Un fonds industriel pour les nouveaux matériaux de plus de 1,2 milliard de yuans (environ 177 millions de dollars) a également été créé avec des partenaires, dont Minmetals Jintong, pour soutenir la commercialisation des résultats de la recherche.

Pour les constructeurs automobiles du monde entier, la réduction du poids des véhicules est devenue une stratégie clé pour améliorer l’efficacité et étendre l’autonomie des véhicules électriques. À mesure que les voitures alimentées par batterie deviennent plus lourdes en raison de batteries plus grandes, les matériaux légers tels que l’aluminium, la fibre de carbone et les alliages de magnésium attirent l’attention dans l’ensemble de l’industrie.

L’Agence internationale de l’énergie a identifié l’allègement des véhicules comme une voie importante pour améliorer l’efficacité des véhicules électriques dans son Global EV Outlook 2024. Le ministère américain de l’Énergie a également répertorié les alliages de magnésium comme un matériau clé pour les futurs véhicules légers.

Le parc d'innovation scientifique et technologique du lac Mingyue à Chongqing. /Fourni par le laboratoire du lac Mingyue

Le magnésium reste beaucoup moins utilisé que l’aluminium, mais son adoption augmente. Les données de l’industrie ont montré que la consommation moyenne de magnésium par véhicule en Chine atteignait environ 10 kilogrammes en 2023, tandis qu’en Amérique du Nord, ce chiffre était d’environ 18 kilogrammes.

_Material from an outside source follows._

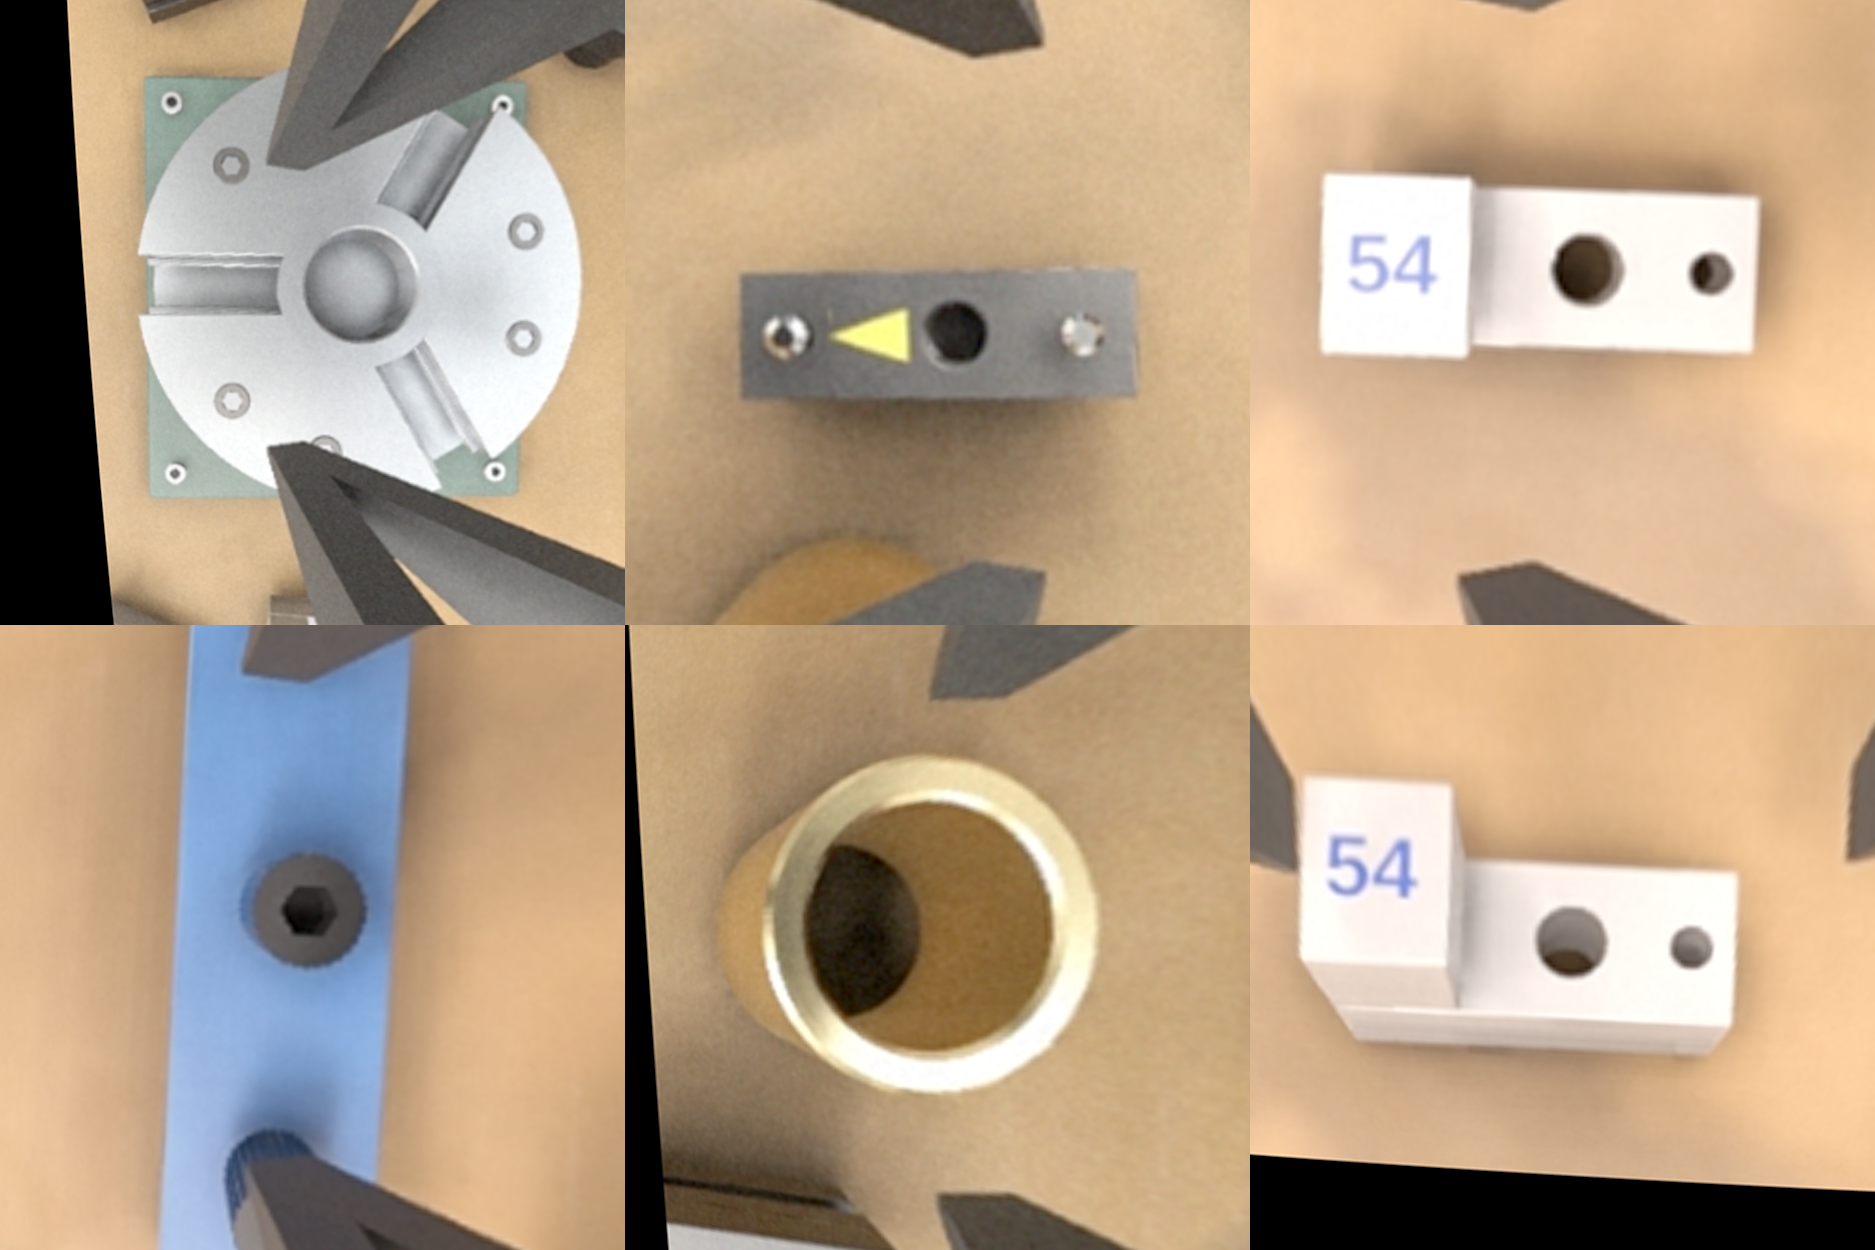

La demande de magnésium augmente en partie en raison de son utilisation pour alléger les véhicules et les avions, a déclaré le ministère américain de l’Énergie. En Europe, les normes de plus en plus strictes en matière de dioxyde de carbone pour les nouvelles voitures et camionnettes accentuent également la pression sur les constructeurs automobiles pour qu’ils améliorent l’efficacité des véhicules, les matériaux légers offrant une voie potentielle.

(Ran Zheng, Huxin Luo, Xudong Yang, Vivian Yan, Kenny Dong et Dan Liu ont contribué à cette histoire.)